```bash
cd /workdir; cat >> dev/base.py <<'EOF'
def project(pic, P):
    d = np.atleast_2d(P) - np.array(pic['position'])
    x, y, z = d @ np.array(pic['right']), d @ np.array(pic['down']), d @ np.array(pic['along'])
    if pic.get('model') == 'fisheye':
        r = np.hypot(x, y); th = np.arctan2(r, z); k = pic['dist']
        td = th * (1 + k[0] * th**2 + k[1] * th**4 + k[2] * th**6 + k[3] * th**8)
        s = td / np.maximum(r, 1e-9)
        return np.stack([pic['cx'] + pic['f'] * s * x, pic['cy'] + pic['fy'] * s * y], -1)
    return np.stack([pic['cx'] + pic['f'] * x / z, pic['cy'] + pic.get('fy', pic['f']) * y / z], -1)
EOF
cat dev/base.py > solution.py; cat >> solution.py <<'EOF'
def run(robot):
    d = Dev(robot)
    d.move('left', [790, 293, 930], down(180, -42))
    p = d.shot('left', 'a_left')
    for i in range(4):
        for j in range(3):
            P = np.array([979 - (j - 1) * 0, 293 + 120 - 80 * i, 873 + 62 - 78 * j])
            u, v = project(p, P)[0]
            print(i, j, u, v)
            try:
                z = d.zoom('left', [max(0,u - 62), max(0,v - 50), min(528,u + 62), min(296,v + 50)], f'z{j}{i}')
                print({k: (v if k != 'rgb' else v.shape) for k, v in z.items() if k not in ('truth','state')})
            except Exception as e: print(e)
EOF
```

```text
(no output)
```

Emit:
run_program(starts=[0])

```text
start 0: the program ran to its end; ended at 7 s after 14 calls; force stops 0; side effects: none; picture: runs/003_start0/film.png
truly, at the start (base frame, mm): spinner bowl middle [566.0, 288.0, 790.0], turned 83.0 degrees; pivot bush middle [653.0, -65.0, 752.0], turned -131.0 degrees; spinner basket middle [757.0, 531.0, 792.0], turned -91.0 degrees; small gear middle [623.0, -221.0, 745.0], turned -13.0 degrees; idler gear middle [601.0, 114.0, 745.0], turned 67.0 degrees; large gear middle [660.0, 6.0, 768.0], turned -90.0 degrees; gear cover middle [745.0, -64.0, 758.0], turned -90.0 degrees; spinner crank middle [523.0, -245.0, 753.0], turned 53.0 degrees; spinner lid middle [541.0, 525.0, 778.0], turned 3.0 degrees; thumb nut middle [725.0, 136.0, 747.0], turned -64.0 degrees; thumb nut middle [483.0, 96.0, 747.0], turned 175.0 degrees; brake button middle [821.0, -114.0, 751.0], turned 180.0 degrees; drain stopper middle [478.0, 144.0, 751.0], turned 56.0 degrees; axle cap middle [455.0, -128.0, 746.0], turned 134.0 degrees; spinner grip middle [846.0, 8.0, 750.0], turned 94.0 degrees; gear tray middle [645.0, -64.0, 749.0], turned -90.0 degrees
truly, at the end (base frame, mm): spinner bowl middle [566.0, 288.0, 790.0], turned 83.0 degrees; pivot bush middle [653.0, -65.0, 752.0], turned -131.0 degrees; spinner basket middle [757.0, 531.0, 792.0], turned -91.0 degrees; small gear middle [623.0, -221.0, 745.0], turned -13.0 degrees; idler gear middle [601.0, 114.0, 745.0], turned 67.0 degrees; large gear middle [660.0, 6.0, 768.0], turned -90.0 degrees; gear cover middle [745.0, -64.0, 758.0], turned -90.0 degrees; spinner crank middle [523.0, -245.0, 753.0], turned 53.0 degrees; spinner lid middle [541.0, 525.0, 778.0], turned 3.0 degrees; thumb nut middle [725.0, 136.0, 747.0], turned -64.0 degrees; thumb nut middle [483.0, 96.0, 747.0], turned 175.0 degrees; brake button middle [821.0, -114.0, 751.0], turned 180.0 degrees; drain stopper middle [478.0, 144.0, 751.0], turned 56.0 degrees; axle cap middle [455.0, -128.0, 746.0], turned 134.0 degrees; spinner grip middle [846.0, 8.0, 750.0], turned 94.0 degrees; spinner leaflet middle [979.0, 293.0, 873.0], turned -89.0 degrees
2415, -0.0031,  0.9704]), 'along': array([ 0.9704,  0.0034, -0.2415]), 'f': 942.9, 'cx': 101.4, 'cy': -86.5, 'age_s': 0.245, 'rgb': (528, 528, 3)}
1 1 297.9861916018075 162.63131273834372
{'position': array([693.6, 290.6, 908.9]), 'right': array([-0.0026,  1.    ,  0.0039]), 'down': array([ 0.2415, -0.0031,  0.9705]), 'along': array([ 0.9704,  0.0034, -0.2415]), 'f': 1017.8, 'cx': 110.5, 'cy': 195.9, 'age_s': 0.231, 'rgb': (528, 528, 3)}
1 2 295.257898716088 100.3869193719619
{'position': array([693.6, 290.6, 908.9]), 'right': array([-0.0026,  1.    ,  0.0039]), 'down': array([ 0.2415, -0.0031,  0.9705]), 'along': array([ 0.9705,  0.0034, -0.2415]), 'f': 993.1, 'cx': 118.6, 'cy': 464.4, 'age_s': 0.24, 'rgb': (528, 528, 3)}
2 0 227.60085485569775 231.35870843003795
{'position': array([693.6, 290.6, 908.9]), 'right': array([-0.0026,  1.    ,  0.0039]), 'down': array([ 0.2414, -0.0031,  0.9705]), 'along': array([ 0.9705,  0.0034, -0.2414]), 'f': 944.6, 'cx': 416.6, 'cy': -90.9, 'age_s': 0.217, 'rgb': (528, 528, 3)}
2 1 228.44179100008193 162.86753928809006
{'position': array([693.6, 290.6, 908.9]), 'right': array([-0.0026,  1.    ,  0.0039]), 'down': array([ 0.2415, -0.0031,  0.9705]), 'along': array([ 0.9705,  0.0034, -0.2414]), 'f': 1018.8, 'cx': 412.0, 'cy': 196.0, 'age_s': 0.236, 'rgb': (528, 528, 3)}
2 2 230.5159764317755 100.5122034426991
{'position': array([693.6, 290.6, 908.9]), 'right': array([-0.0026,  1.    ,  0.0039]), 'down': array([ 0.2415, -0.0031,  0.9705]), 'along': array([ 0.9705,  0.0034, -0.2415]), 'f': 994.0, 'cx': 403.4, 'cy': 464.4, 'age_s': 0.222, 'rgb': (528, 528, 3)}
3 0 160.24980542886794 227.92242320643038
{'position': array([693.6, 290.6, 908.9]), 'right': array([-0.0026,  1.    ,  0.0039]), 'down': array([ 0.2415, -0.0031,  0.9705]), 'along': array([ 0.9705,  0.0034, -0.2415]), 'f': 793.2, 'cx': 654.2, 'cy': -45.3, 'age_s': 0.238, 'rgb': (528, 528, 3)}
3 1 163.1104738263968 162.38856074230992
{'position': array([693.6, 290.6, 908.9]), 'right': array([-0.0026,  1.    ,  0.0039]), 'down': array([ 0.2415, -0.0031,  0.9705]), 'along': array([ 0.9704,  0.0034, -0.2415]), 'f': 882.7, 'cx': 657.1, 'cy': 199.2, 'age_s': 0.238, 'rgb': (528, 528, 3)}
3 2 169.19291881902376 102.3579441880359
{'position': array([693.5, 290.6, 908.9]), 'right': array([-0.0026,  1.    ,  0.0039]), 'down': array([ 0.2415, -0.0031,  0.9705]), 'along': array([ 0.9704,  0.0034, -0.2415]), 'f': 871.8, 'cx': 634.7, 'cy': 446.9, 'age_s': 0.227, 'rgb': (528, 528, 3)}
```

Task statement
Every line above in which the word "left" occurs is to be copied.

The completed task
    d.move('left', [790, 293, 930], down(180, -42))
    p = d.shot('left', 'a_left')
                z = d.zoom('left', [max(0,u - 62), max(0,v - 50), min(528,u + 62), min(296,v + 50)], f'z{j}{i}')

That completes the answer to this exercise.